One day, I was chatting with Danny Ross, who told me “I want to write a musical.” I responded, “I’ve seen a bunch of musicals and I know how to write words.” After a few meetings (and waking up at 4:30am on day while under deadline and having a random burst of inspiration), we came up with a concept for a non-magical modern retelling of the Snow White story from the point of view of the dwarves, entitled “Snow”.

It took months, but we now have the first draft of the book (thank you to all the people who read/criticized/critiqued it) and a few initial songs. We are currently revising it and excited to see where the project goes from here.

In 2015, I wrote a tweet about a illustrated book I wanted to write called “How To Be A Cog”. One day a few months back, I just started writing it. It became “The Little Cog Who Thought He Was Special”, which goes extremely macabre and is not suitable for children at all.

Unfortunately, my insanely talented friend Edward Heinrich was one of the people to whom I related the story, over a coffee in Silver Lake. He told me that he wanted to illustrate it for me. Then I sent him draft after draft in an attempt to dissuade him, and he still wanted to illustrate it. So that’s happening.

And finally, a few weeks ago, I tweeted about another book I wanted to write called “The Elephants Upstairs” based on my current living situation. After seeing a draft, Edward sent me an email informing me that he would be illustrating this, quite dark, book as well.

(Not all my friends were as enthusiastic. One of my closest friends, whose opinion I usually value, dryly opined “it needs humor.”)

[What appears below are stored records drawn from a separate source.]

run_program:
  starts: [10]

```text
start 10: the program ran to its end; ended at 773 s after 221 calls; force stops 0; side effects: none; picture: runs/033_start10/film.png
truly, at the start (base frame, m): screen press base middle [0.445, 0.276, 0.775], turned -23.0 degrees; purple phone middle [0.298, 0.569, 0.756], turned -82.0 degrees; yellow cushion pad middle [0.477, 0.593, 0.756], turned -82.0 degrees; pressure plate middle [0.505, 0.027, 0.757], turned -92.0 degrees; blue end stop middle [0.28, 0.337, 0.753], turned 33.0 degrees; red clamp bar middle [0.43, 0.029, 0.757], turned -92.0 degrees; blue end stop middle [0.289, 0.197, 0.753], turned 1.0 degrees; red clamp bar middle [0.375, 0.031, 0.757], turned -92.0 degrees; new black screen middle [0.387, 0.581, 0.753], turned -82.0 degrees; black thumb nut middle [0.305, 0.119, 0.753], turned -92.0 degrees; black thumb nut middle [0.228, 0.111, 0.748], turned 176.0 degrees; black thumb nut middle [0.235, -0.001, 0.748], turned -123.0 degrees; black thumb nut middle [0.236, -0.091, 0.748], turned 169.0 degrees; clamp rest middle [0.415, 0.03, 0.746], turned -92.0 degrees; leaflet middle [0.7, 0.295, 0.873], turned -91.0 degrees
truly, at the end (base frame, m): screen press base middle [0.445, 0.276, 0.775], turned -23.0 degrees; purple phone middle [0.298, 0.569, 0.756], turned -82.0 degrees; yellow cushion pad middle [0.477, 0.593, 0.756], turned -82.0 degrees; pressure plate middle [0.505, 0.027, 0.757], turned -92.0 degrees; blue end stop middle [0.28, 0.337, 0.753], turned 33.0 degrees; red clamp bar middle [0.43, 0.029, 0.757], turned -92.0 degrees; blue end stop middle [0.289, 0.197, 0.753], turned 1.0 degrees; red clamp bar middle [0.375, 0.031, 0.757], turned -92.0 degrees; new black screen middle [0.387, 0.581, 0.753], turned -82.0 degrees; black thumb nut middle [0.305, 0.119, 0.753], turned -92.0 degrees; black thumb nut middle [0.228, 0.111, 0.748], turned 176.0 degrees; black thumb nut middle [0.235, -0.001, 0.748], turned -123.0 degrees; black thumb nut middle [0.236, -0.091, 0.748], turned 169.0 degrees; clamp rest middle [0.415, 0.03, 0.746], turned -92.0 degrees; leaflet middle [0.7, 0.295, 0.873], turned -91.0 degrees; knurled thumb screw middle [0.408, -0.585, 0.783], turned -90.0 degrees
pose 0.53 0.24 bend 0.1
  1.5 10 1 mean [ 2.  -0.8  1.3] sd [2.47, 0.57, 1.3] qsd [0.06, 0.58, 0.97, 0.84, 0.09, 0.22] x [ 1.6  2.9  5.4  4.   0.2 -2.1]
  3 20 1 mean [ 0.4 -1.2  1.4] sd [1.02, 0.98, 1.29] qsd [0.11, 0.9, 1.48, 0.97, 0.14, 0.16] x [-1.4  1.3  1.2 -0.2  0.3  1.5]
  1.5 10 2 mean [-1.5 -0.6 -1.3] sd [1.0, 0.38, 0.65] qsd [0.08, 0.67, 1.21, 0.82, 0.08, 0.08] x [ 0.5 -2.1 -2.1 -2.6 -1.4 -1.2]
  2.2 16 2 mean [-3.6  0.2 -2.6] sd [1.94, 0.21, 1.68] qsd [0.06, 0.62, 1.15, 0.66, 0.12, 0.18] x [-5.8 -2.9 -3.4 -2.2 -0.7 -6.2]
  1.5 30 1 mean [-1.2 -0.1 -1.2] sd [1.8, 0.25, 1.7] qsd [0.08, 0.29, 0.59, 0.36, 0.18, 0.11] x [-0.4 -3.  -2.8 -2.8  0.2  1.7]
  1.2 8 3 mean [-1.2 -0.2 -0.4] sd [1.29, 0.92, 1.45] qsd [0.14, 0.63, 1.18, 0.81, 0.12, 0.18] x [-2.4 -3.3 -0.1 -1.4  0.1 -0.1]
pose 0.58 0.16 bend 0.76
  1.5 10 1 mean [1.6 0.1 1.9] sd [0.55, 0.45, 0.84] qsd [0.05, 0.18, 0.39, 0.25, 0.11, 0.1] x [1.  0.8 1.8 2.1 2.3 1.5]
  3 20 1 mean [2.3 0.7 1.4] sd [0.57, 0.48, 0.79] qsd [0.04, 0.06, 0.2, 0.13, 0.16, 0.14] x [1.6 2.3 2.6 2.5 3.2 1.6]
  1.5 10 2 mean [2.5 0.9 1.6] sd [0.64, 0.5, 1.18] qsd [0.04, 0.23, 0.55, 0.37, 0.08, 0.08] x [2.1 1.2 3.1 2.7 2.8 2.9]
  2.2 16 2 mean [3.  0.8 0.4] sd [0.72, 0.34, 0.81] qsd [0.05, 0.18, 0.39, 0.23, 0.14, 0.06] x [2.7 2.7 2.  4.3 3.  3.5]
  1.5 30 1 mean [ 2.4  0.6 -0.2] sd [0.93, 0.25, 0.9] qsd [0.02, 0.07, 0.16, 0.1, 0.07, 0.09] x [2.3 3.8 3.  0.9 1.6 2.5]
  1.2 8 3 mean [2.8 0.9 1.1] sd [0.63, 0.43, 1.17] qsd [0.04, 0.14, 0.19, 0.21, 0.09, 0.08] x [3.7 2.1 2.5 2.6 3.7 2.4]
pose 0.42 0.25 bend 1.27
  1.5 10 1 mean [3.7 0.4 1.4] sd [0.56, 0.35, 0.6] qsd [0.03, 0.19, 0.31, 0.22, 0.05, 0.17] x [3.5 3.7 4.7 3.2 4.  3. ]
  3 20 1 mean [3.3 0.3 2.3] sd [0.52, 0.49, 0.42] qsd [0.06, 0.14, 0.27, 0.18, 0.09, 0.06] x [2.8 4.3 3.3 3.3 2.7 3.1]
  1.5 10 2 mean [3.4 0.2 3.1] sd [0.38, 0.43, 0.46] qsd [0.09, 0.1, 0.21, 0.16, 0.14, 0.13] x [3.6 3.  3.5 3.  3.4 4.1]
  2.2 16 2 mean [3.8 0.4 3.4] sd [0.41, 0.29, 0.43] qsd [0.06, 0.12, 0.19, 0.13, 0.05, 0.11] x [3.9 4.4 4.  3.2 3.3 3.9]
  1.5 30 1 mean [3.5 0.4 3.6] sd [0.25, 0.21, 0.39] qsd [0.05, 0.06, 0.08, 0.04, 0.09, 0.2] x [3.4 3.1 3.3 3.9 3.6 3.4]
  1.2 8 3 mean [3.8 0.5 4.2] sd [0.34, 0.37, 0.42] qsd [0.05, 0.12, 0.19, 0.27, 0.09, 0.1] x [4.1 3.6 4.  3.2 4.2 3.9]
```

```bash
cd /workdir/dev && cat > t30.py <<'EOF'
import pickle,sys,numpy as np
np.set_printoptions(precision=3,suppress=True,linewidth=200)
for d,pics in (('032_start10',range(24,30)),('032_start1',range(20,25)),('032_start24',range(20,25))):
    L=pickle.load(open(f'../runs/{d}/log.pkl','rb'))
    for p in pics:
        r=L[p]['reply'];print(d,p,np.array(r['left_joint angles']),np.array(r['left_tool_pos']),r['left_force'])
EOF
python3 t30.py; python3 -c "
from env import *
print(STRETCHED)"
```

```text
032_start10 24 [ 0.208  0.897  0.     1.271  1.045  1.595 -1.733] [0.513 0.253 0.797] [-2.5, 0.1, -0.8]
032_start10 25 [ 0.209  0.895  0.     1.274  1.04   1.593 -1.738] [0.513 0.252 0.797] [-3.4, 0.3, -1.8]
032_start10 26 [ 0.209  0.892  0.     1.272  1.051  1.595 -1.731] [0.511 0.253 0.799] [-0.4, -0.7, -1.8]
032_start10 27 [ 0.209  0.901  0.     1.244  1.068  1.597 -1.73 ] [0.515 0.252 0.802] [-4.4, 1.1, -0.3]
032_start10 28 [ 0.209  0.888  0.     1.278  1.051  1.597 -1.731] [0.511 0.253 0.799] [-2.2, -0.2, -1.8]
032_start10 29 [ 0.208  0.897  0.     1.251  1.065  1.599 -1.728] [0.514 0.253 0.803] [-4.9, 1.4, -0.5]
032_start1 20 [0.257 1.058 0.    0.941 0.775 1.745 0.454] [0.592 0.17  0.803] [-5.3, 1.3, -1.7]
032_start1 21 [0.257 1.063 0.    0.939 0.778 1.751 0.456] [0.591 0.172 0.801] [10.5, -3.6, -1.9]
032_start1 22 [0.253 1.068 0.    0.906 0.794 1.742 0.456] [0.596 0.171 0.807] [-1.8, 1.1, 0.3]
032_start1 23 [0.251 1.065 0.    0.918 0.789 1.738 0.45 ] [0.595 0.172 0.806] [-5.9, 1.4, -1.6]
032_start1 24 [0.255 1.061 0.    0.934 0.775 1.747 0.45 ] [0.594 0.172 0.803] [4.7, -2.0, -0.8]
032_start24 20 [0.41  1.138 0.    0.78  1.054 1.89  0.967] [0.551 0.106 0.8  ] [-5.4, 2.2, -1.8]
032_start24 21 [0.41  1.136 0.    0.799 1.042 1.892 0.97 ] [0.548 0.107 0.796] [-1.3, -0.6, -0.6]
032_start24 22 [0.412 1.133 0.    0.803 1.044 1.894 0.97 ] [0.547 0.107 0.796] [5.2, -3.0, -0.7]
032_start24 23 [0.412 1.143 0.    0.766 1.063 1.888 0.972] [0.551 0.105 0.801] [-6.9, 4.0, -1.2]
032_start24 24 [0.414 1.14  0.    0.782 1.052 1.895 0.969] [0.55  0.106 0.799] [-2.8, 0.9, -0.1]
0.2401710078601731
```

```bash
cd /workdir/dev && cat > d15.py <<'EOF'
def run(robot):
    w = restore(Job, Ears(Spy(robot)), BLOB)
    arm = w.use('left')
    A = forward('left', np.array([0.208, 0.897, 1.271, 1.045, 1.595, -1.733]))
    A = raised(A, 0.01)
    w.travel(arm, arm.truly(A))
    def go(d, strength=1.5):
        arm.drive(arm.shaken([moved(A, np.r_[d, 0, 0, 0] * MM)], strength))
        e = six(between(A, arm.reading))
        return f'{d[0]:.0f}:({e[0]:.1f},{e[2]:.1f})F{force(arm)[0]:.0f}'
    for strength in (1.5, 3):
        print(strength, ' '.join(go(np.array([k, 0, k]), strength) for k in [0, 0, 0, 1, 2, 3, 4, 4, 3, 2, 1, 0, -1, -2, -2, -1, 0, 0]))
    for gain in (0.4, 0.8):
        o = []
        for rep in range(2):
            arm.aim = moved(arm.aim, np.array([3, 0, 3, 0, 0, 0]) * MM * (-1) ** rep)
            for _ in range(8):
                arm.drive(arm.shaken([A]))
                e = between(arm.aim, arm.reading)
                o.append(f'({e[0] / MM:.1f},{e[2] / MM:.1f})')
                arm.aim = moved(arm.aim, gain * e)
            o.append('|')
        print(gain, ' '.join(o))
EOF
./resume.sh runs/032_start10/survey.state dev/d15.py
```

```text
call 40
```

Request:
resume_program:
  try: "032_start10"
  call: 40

I guess one of the things I learned this year is about the importance of creative partners. Bad Pitches would have never happened without Ned. The Debrief App would be a pipe dream without Marcelo. Snow would have never been imagined without Danny. The books would be nothing without Edward’s feedback and contribution.

This year was replete with new friends and strengthening friendships. I could not imagine the past year without some people who, while I may have known them casually a year ago, transformed my year in ways I cannot describe. I’m particularly grateful to Duvi Stahler for being Duvi Stahler.

I also started going to Equinox. (I figured I should put that somewhere in here.)

I’m not going to pretend that this year was all perfect. There was the month I lived in a hotel. There was the text I accidentally sent to the person the text was about. There was some really horrible theatre. There were failed and stalled projects, lost clients, and unrequited feelings. I started working on my graduate thesis again, for myself, and then I stopped.

I worked on creating an anthology of sorts called “Ethics of the Mothers” but was entrenched in too many things at the time to make it a reality. I have regrets about a project I did not undertake four years ago, namely a renewable energy company built for island nations, in order to help them maintain power in the aftermath of tropical storms. And I still want to build a gluten-free fortune cookie company.

I feel like I’m on the right path, and can’t wait to see where this next year brings me.